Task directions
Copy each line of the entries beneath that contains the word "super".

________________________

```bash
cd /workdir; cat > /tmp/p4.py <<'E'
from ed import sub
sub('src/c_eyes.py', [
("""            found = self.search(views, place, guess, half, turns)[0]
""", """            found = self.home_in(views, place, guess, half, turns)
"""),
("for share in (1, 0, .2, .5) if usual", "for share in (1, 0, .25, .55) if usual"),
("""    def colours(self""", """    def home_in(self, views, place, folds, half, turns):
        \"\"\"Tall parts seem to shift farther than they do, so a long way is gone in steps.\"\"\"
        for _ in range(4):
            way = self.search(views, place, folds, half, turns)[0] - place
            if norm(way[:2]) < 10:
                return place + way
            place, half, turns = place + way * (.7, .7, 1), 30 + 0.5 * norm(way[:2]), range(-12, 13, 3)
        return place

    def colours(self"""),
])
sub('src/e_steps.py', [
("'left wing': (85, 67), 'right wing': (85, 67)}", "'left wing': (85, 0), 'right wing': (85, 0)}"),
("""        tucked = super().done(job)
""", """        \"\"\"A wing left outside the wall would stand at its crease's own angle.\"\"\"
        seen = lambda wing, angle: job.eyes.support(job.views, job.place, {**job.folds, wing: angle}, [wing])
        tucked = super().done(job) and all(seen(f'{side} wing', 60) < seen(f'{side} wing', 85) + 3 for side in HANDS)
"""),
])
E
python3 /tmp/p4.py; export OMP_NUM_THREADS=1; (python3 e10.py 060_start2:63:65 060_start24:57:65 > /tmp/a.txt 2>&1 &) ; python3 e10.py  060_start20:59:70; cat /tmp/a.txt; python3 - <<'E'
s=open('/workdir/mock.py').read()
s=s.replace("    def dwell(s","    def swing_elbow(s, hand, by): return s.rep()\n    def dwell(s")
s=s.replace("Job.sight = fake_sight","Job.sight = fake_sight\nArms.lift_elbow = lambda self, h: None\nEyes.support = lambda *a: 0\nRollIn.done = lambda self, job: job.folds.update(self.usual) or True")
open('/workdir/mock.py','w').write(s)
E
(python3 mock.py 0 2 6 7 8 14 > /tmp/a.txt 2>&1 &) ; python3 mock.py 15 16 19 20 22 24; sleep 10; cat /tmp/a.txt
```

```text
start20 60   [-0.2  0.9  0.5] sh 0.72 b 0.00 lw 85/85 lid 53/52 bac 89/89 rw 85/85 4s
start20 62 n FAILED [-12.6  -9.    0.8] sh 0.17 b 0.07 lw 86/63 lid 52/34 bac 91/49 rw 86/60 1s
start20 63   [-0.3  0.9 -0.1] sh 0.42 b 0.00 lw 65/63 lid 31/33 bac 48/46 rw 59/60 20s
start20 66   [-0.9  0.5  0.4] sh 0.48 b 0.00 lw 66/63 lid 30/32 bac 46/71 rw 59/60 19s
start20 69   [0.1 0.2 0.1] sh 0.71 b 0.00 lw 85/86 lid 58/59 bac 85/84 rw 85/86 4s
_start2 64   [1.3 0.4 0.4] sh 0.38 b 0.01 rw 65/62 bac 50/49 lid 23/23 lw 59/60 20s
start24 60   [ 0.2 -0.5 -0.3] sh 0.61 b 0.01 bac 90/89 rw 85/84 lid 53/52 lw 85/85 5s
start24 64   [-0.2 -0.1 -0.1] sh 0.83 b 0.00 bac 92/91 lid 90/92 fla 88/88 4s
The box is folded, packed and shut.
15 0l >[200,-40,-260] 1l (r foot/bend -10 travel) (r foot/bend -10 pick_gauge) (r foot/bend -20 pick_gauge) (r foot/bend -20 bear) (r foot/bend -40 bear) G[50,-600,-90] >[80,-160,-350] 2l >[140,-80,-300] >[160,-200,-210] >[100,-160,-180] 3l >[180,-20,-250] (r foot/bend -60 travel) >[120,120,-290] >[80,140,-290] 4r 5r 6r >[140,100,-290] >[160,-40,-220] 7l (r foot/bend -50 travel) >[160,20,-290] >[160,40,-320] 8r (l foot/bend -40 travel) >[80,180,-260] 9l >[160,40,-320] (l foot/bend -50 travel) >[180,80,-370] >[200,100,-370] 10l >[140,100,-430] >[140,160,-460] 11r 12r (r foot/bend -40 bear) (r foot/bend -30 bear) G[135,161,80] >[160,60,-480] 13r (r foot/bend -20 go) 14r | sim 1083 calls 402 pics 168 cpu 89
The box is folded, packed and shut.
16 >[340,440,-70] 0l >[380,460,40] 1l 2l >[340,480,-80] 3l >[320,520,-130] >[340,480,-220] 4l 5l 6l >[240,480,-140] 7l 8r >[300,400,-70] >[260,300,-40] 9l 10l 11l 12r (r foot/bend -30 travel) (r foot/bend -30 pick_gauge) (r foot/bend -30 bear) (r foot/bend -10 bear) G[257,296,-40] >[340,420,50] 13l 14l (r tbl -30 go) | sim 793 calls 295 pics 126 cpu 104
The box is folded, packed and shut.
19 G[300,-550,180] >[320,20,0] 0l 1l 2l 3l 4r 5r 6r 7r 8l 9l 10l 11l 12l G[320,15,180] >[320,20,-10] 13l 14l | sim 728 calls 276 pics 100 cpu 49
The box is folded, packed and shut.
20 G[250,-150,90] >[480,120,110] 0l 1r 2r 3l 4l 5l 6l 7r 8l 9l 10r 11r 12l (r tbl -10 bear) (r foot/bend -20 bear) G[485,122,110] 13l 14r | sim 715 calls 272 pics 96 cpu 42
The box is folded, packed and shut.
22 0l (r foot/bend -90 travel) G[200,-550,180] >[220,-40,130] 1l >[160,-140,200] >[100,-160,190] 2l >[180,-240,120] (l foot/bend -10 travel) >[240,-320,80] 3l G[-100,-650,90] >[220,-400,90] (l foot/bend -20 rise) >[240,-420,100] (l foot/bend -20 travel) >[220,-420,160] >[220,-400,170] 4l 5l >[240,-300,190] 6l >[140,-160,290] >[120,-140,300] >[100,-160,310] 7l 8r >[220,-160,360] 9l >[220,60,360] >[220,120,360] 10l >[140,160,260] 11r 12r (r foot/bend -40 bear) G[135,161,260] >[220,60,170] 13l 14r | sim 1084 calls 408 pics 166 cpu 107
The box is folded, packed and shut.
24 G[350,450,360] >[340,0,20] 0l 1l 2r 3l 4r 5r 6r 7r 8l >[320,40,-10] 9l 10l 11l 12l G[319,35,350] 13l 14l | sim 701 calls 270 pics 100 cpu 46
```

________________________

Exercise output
("""        tucked = super().done(job)
        tucked = super().done(job) and all(seen(f'{side} wing', 60) < seen(f'{side} wing', 85) + 3 for side in HANDS)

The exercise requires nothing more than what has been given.